«Fuocoammare»: el deseo de una tierra nueva

Muy pocas películas pueden transmitir  con contundencia, solidez y sencillez,  un tema de urgencia que se impone en las agendas mediáticas como “Fuocoammare: Fuego en el mar” (Italia, 2016) de Gianfranco Rosi, que triunfo en el último Festival Internacional de Cine de Berlín como mejor filme.

Rosi construye un relato potente sobre los movimientos migratorios, en este caso puntual sobre el de los inmigrantes que llegan de manera ilegal a Lampedusa en Italia, pero bien podría trasladarse esta mirada hacia otras latitudes, ya que la desesperación que muestran las imágenes son plausibles de ubicar en otras regiones en donde las diferencias sociales puedan abrir la posibilidad de los mismos.

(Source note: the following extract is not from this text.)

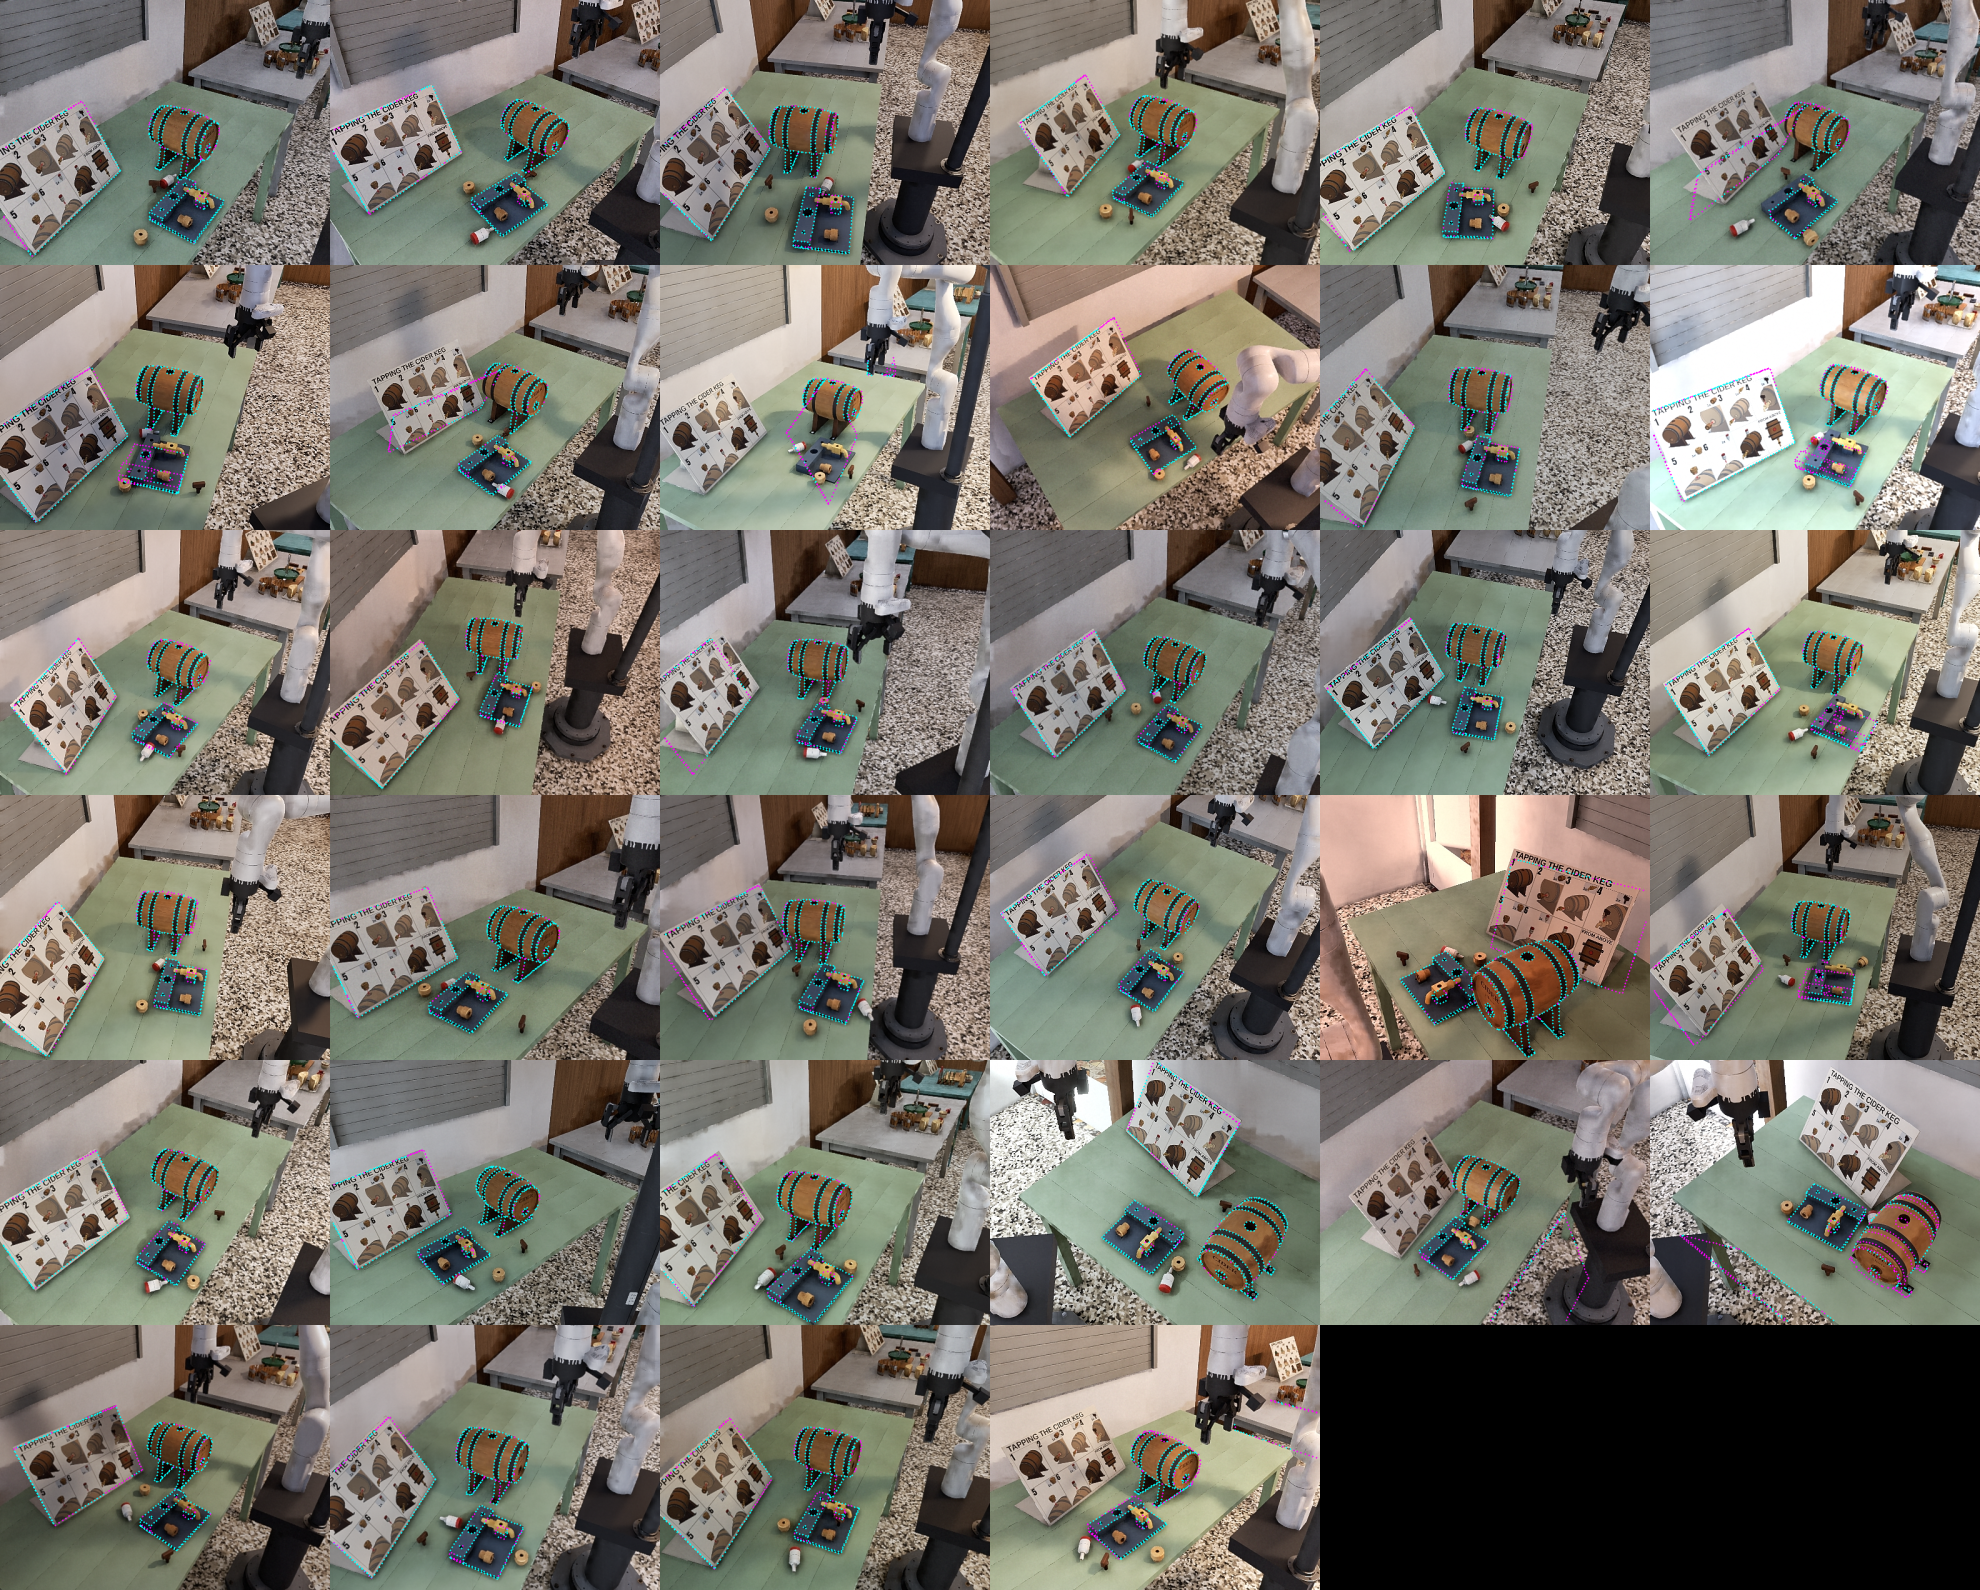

El foco puesto en un niño, al igual que en la extraordinaria “Homeland (Iraq Year Zero)” de Abbas Fahdel, posibilita un tratamiento que, por momentos, evita trabajar directamente sobre la crudeza del diario accionar de las autoridades policiales de la zona para asistir a los cientos de miles de personas que diariamente, hacinados, llegan a la costa en busca de un futuro mejor.

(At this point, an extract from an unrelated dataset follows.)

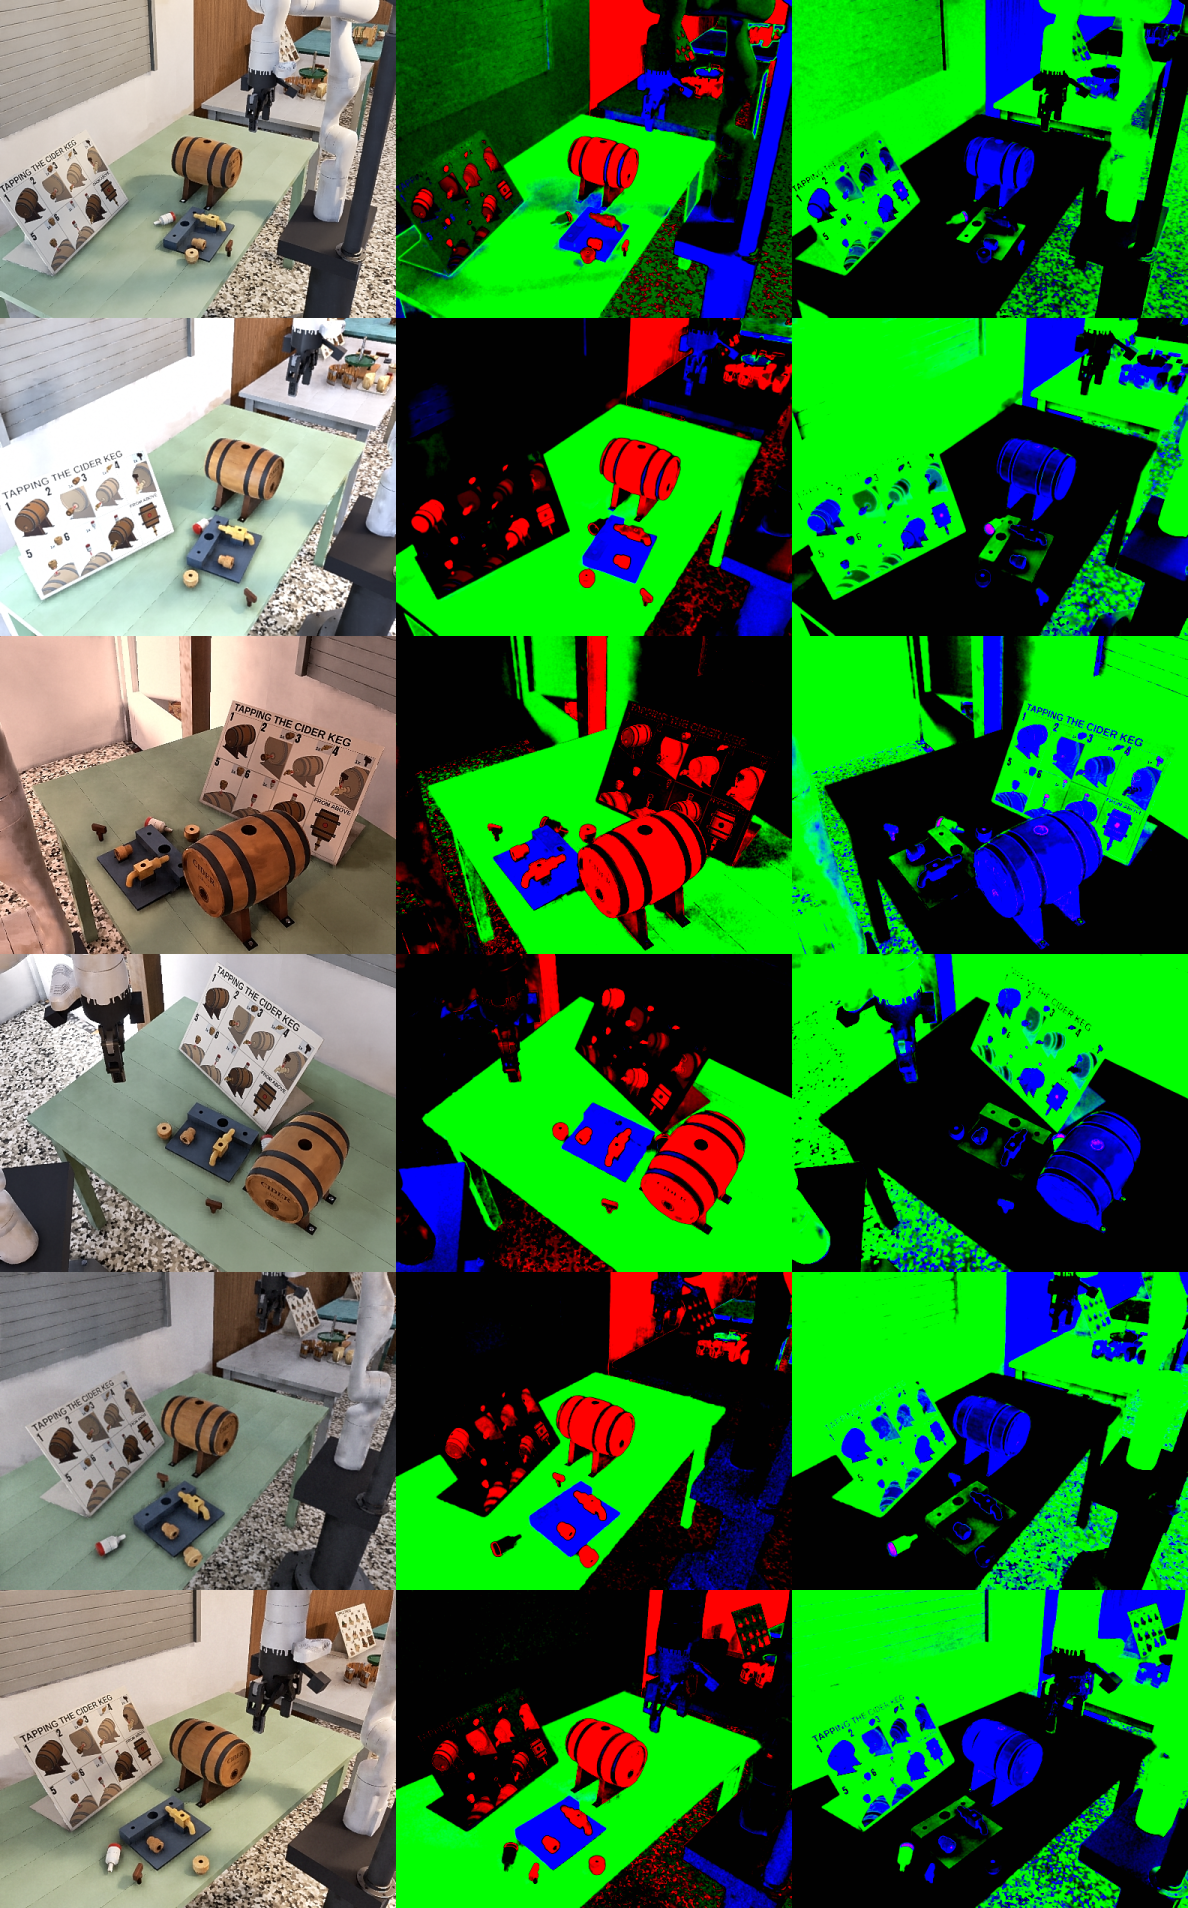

En las rutinas del niño, hijo de un pescador, en el constante estímulo para el pueblo de un locutor, y en las tareas diarias de una anciana mujer “Fuocoammare…” va organizando su relato, una narración directa que coloca ante el lente una realidad que invita a la reflexión y la denuncia.

En la canción “Fuego en el mar” solicitada por una mujer para su sobrino, hay un paralelo hacia la búsqueda de un lugar que necesita que se siga fortaleciendo a pesar de los embates que desde el afuera el pueblo recibe.

Alejados de la globalización, los niños juegan con gomeras y recuperan su instinto en espacios abiertos inmensos llenos de vegetación. Allí luchan, se rien, hacen sus tareas, mientras que avanza la marea y con ella los cuerpos con los que convivirán en el corto plazo.

Entre el ir y venir el documental va consolidando su apuesta y propuesta, una dolorosa construcción sobre la otredad, la que, exiliándose de lugares tan disímiles como Nigeria o Siria, y que aún sin saber cuál será el destino al que llegarán, deciden pagar grandes sumas de dinero para poder escapar.

El mar, fuente para los lampedusanos de trabajo, pero en este caso para los migrantes, el gigante que los fagocitará y los devolverá en otra instancia personal, es el espacio ideal para que Rosi observe y detalle todo lo que allí acontece.

Si el niño se sube a un bote, es para que su padre lo inste a continuar con una profesión que heredará sin siquiera mediar la posibilidad de pensar otro futuro para él, y si los refugiados reciben a los especialistas que los asistirán y los llevarán a tierra firme, es porque saben que al menos un lugar mejor podrán encontrar para desarrollarse.

Entre esos dos polos, en tensión, es en donde “Fuocoammare: Fuego en el mar” urde su tejido de sentido, uno que exige una pronta resolución, tan urgente como cada uno de esos cuerpos que inertes se apilan en la bodega del bote en el que se apresuraron a alejarse de su patria, en la que el hacinamiento y la desesperación terminó por darles un nuevo hogar, pero alejados de los otros.